HAVING A BABY IS SO MUCH FUN IN SO MANY WAYS, AMIRIGHT?


Beyond that, it's just a lot of sleep deprivation, pain, drugs, drinking copious amounts of water, peeing, trying to feed your baby who won't wake up to eat (except during the time you're trying to sleep), visitors, hospital food, pain, more drugs, mesh panties, belly rubs from an overly aggressive nurse, learning to swaddle, more pain, blood, awkward showers where you see how weird your belly (complete with a stapled on grill) now looks, trace amounts of sleep, learning to change a diaper, more pain, more interrupting nurses, a first walk around the postpartum wing, followed by pain, exhaustion, more mesh panties, and, of course, intense, inexplicable love for this tiny human you created and just gave birth to.

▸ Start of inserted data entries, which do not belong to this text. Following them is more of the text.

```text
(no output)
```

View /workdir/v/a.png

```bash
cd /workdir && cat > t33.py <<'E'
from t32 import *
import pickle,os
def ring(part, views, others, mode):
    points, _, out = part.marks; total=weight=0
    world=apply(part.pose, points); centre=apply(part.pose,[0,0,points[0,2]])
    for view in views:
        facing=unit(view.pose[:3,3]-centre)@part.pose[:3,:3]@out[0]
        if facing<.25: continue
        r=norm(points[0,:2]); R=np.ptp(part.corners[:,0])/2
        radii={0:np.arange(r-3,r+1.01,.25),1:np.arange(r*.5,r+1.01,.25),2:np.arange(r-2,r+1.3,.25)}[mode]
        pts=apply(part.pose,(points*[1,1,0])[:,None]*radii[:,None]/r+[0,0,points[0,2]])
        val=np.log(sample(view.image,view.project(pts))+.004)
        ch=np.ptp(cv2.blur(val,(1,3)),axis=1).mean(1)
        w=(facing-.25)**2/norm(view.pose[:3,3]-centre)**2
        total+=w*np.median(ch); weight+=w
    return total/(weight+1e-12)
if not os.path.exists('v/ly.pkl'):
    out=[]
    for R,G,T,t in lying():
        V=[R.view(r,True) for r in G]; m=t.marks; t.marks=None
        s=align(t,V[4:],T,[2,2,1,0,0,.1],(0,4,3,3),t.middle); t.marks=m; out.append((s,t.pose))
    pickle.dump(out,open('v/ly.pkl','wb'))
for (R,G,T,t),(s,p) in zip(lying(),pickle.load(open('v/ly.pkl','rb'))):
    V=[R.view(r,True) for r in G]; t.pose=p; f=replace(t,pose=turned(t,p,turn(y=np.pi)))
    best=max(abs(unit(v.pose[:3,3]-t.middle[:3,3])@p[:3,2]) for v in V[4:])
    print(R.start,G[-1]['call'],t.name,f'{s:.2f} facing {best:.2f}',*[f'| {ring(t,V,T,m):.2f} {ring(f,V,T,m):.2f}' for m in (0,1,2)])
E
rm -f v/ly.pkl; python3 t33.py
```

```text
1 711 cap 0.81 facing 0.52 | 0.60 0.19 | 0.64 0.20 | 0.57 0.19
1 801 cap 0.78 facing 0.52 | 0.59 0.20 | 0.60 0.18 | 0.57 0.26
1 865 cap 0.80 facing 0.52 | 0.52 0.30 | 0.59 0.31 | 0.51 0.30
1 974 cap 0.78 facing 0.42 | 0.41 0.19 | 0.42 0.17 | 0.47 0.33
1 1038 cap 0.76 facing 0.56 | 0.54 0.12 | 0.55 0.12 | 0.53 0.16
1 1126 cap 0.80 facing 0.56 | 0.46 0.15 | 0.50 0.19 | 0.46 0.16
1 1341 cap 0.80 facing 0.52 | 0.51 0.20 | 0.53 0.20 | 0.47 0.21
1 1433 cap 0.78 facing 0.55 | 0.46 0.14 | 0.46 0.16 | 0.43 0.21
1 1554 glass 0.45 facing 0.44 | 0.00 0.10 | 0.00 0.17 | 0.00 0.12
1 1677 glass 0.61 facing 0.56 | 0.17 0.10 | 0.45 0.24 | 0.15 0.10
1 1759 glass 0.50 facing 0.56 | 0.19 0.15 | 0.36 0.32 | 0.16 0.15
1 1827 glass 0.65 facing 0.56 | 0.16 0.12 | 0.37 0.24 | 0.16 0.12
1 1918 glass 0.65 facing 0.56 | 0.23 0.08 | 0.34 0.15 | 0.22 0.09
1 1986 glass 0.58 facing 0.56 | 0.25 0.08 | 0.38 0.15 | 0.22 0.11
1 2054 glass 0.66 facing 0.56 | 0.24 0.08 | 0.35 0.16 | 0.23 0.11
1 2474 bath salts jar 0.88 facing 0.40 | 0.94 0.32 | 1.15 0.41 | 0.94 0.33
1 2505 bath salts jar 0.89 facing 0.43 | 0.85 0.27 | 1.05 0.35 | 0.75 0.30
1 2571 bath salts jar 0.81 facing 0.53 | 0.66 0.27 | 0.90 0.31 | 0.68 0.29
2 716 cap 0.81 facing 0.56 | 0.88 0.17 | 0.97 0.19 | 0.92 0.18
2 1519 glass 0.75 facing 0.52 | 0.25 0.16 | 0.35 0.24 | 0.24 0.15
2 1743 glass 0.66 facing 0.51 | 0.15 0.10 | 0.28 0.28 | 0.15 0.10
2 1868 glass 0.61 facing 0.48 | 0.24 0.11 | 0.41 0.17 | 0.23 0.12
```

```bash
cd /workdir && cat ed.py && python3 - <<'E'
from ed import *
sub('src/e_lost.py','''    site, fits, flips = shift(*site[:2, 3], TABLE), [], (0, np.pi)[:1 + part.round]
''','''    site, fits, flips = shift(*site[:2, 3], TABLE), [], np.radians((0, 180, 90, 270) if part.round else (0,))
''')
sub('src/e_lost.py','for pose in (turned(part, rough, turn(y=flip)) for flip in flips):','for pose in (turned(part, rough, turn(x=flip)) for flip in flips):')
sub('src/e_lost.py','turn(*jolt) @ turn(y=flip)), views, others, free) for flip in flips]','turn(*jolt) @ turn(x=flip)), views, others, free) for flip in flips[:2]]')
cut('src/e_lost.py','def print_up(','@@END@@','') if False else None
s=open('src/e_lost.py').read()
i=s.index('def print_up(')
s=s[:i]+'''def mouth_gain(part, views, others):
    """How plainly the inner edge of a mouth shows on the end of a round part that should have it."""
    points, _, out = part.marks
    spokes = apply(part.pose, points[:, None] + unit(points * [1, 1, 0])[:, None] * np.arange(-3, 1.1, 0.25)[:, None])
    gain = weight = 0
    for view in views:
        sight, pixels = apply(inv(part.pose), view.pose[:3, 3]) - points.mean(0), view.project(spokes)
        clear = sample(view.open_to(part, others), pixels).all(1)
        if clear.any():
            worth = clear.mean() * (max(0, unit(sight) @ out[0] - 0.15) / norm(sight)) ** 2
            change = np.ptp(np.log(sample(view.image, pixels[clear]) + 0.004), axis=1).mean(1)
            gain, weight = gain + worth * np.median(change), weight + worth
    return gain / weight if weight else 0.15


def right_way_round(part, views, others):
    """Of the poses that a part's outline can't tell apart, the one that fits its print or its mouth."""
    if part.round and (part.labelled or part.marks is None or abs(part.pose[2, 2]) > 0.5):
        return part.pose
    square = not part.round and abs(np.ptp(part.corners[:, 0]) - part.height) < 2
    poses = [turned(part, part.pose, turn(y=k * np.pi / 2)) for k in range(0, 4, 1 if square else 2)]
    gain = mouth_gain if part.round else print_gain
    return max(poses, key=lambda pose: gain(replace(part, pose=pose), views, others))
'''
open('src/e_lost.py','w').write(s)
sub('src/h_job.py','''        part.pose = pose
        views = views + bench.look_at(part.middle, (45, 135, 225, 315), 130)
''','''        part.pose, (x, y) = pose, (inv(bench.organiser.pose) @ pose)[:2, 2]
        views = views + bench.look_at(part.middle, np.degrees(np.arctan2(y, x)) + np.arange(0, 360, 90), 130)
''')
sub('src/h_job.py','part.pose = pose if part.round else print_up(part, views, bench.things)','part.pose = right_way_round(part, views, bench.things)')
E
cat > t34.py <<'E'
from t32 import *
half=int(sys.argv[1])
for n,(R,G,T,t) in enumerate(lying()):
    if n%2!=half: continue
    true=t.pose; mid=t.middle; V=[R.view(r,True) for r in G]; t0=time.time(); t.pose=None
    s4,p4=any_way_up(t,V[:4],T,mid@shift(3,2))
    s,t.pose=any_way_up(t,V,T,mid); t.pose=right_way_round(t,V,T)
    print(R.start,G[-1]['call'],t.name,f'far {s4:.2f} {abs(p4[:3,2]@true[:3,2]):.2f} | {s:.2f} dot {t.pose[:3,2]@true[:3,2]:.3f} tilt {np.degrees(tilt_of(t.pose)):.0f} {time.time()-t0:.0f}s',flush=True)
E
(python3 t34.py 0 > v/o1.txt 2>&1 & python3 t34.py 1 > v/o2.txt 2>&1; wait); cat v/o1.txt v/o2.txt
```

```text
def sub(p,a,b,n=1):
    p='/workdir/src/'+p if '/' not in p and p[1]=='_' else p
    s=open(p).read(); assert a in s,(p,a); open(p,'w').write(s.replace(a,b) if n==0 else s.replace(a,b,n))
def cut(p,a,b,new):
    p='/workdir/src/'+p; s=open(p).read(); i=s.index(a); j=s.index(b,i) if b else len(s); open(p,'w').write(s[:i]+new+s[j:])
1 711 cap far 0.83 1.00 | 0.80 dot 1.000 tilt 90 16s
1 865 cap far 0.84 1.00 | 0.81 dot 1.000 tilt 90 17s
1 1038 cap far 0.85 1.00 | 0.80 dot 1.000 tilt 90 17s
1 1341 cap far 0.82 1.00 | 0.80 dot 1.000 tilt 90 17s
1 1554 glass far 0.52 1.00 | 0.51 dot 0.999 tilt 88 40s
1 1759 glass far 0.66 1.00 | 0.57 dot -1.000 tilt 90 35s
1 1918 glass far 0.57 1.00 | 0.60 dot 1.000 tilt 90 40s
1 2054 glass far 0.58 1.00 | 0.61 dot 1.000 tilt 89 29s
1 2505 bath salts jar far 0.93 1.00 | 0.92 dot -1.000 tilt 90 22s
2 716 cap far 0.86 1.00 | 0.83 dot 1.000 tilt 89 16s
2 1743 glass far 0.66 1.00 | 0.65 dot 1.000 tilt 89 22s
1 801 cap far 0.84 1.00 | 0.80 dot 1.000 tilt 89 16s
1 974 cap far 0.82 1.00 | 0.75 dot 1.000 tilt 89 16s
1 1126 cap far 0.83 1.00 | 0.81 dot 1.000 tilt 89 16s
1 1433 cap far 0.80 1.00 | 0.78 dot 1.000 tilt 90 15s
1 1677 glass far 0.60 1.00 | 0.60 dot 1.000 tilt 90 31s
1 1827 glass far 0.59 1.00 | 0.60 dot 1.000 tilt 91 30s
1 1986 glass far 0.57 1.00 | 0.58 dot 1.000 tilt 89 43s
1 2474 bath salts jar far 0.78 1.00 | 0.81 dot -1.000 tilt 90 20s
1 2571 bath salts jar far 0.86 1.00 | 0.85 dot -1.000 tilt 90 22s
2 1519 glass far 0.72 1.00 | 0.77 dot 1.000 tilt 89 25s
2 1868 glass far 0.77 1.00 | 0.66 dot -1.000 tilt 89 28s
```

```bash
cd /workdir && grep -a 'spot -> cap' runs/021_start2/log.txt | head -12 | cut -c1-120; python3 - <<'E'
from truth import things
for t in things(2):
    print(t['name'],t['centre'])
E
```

Because no matter how cheated you may or may not feel out of vaginal birth mama, YOU DID JUST GIVE BIRTH. And as a woman who has done it both ways, it was just as miraculous, just as difficult, just as beautiful, as any other birth story out there.


If you can survive the hospital stay, you can survive anything, (and by anything I mean facing down that first postpartum dump heading your way. It's going to be a doozy #twosiedoozy #theconstipationisreal #youdeserveapushpresentjustforthat)


Godspeed woman. You got this. (💩)


Congrats on the baby too, that was cool.